Courts rarely grant motions for reconsideration, but the U.S. Bankruptcy Court for the District of Delaware did just that in the context of fee-shifting sanctions in In re NNN 400 Capital Center 16, LLC.[1] While the court ultimately upheld the sanctions, it provided a thorough analysis of a court’s ability to shift fees.
Preliminarily, the court expressed concern regarding the accuracy of disclosures made by plaintiffs’ counsel, Rubin & Rubin (“the Rubins”). At the court’s behest, the defendants in the underlying action filed a motion for an order to show cause. Following the full briefing on the show-cause motion and a hearing, the court sanctioned the Rubins — shifting the defendants’ attorneys’ fees and costs in bringing the show-cause motion onto the Rubins pursuant to the court’s inherent authority. Subsequently, the Rubins moved for the court to reconsider its order imposing the fee-shifting sanction.[2] The Rubins’ co-counsel, Cozen O’Connor, moved separately for the court to reconsider its order to the extent it denied Cozen’s fees related to defending against the show-cause motion.
The court first considered the Rubins’ motion. The Rubins asserted that, according to the Supreme Court’s decision in Chambers v. Nasco Inc., only three exceptions to the American Rule of attorneys’ fees exist: (1) the common fund exception, in which the party’s litigation effort benefited others; (2) willful disobedience of a court order; and (3) where the party acted in bad faith, vexatiously, wantonly or for oppressive reasons.[3] Because the court did not find that the Rubins had acted in bad faith, the court determined that it could not shift fees onto them based on its inherent power. The court agreed that it had not made a finding of bad faith, so it granted the motion to correct the error of law.

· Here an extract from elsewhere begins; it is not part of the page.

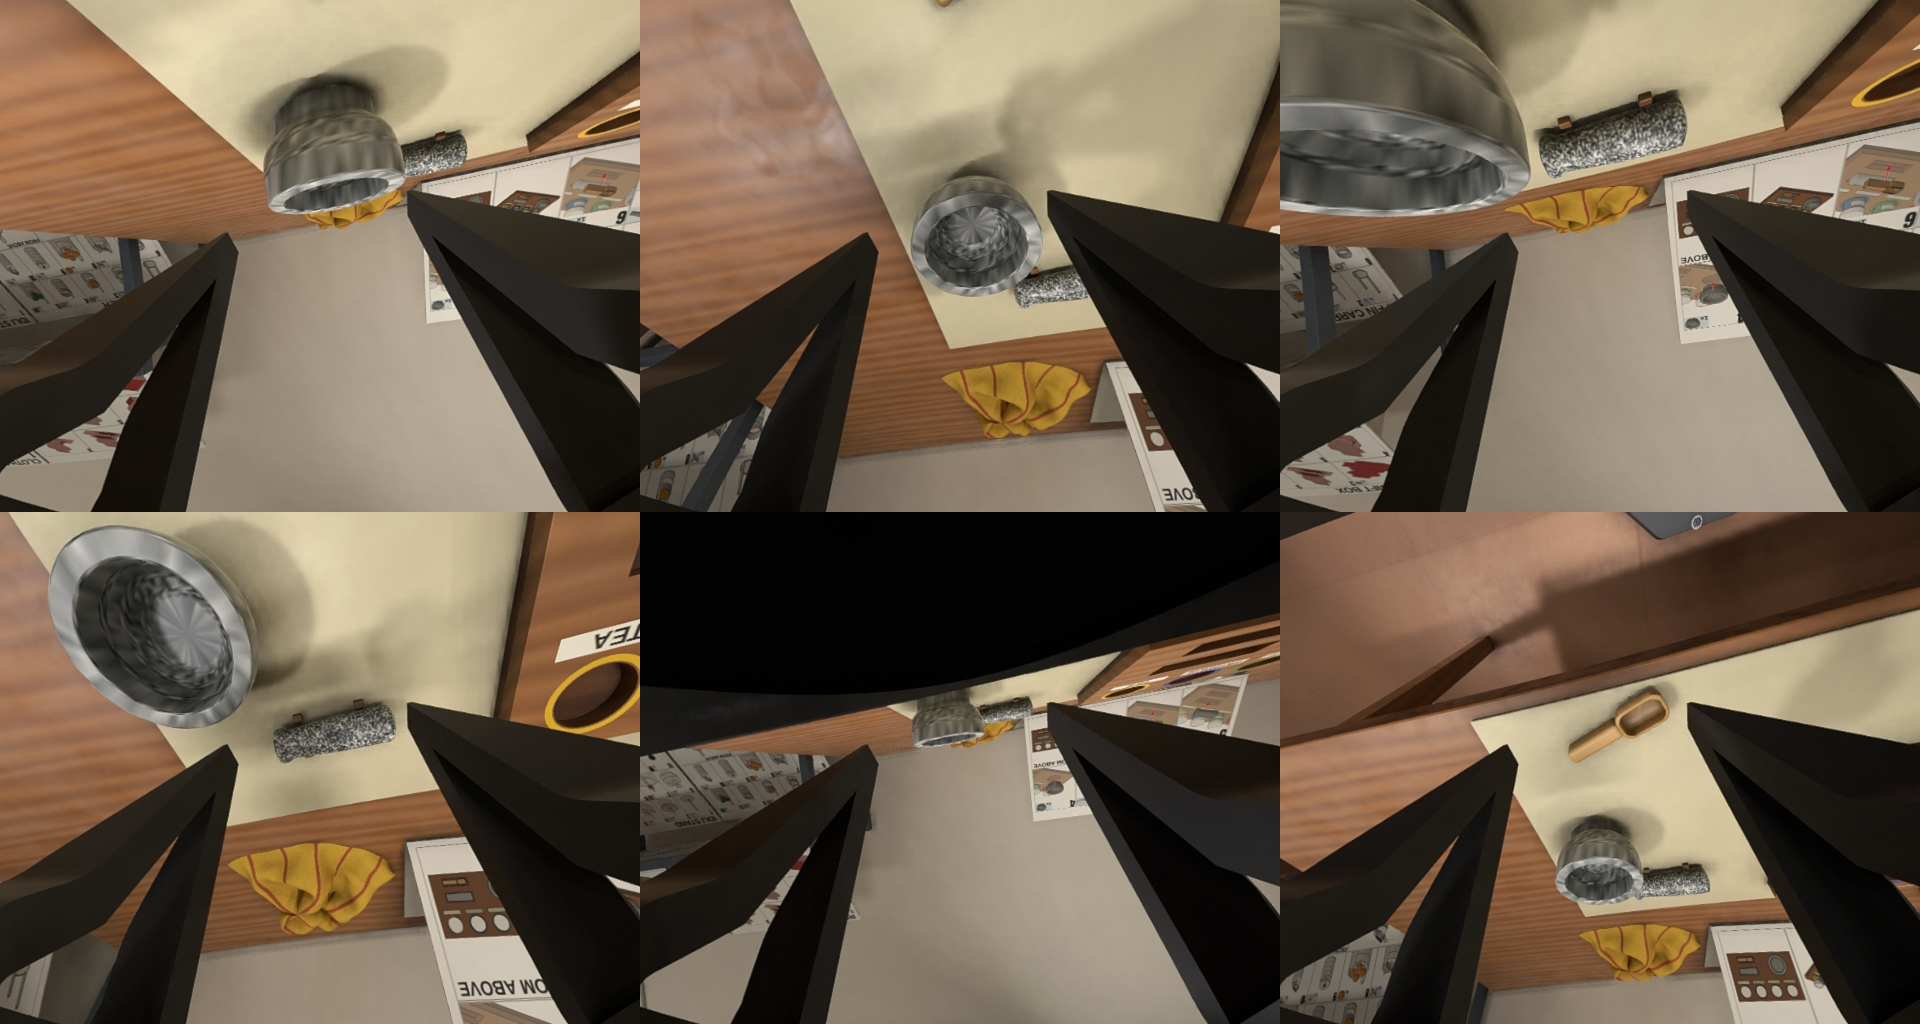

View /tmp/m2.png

Nevertheless, the court found that it could impose sanctions pursuant to § 105 of the Bankruptcy Code and Bankruptcy Rule 9011 — neither of which require a finding of bad faith. Section 105 provides that a court “may issue any order, process or judgment that is necessary to carry out the provisions of this title.”[4] Additionally, Bankruptcy Rule 9011 allows a court to sanction attorneys, including by shifting fees, if the court finds “objectively unreasonable conduct.”[5] Material factual omissions are considered sanctionable under Rule 9011.[6] The court concluded that the Rubins’ conduct, which was determined to be at least negligent in the previous order, was objectively unreasonable and ultimately allowed the sanctions under Rule 9011.
The Rubins argued two additional points: that the imposition of the attorneys’ fees violated their right to due process because they were unaware that the court was considering fee-shifting, and that the fees imposed were unreasonable. The court quickly concluded that the Rubins were afforded due process, as they were continuously on notice of the possibility of fee-shifting from the time the court suggested that the defendants file the show-cause motion. The defendants’ motion expressly requested that the court shift fees, and that motion was later fully briefed and orally argued, leaving no possibility that the Rubins were not on notice. As to the reasonableness of the fees, the court agreed with the Rubins that $238,000 billed by three law firms for 30 pages of briefing and 90 minutes of oral argument was unreasonable. The court emphasized that the purpose of fee-shifting is to deter abuse of the bankruptcy system, not to fully compensate the opponent.
The court then turned to Cozen’s motion, which sought reconsideration of the court’s sanction denying Cozen any fees for defending against the show-cause motion. The court granted this motion to prevent manifest injustice and explained that its order was not intended to sanction Cozen. Instead, the court clarified that it will consider the appropriateness of Cozen’s asserted fees when the fees related to the defense of the Rubins’ disclosure violation are requested.
Motions to reconsider, while not often successful, provide a court with an opportunity to expand or correct its analysis. Here, the decision clarifies and reaffirms a court’s ability to award fee-shifting sanctions.
[1] No. 16-12728 (JTD) (Bankr. D. Del. Oct. 9, 2019).
[2] Federal Rule of Civil Procedure 59, expressly incorporated by Bankruptcy Rule 9023, provides for the amending of an order when (1) an intervening change in controlling law exists, (2) new evidence is available, or (3) the court needs to correct a clear error of law or to prevent manifest injustice. See Max’s Seafood Café v. Quinteros, 176 F.3d 669, 677 (3d Cir. 1999). Motions for reconsideration are not to be used as an avenue to relitigate existing facts or law, and courts are cautioned against granting such motions frequently. See White v. New Century TRS Holdings Inc. (In re New Century Holdings Inc.), 502 B.R. 416, 421 (Bankr. D. Del. 2013).
[3] 501 U.S. 32, 45–46 (1991).
[4] 11 U.S.C. § 105(a).
[5] Fellheimer, Eichen & Braverman P.C. v. Charter Technologies Inc., 57 F.3d 1215, 1225 (3d Cir. 1995).
[6] In re Palumbo Family P’ship, 182 B.R. 447, 475 (Bankr. E.D. Va. 1995).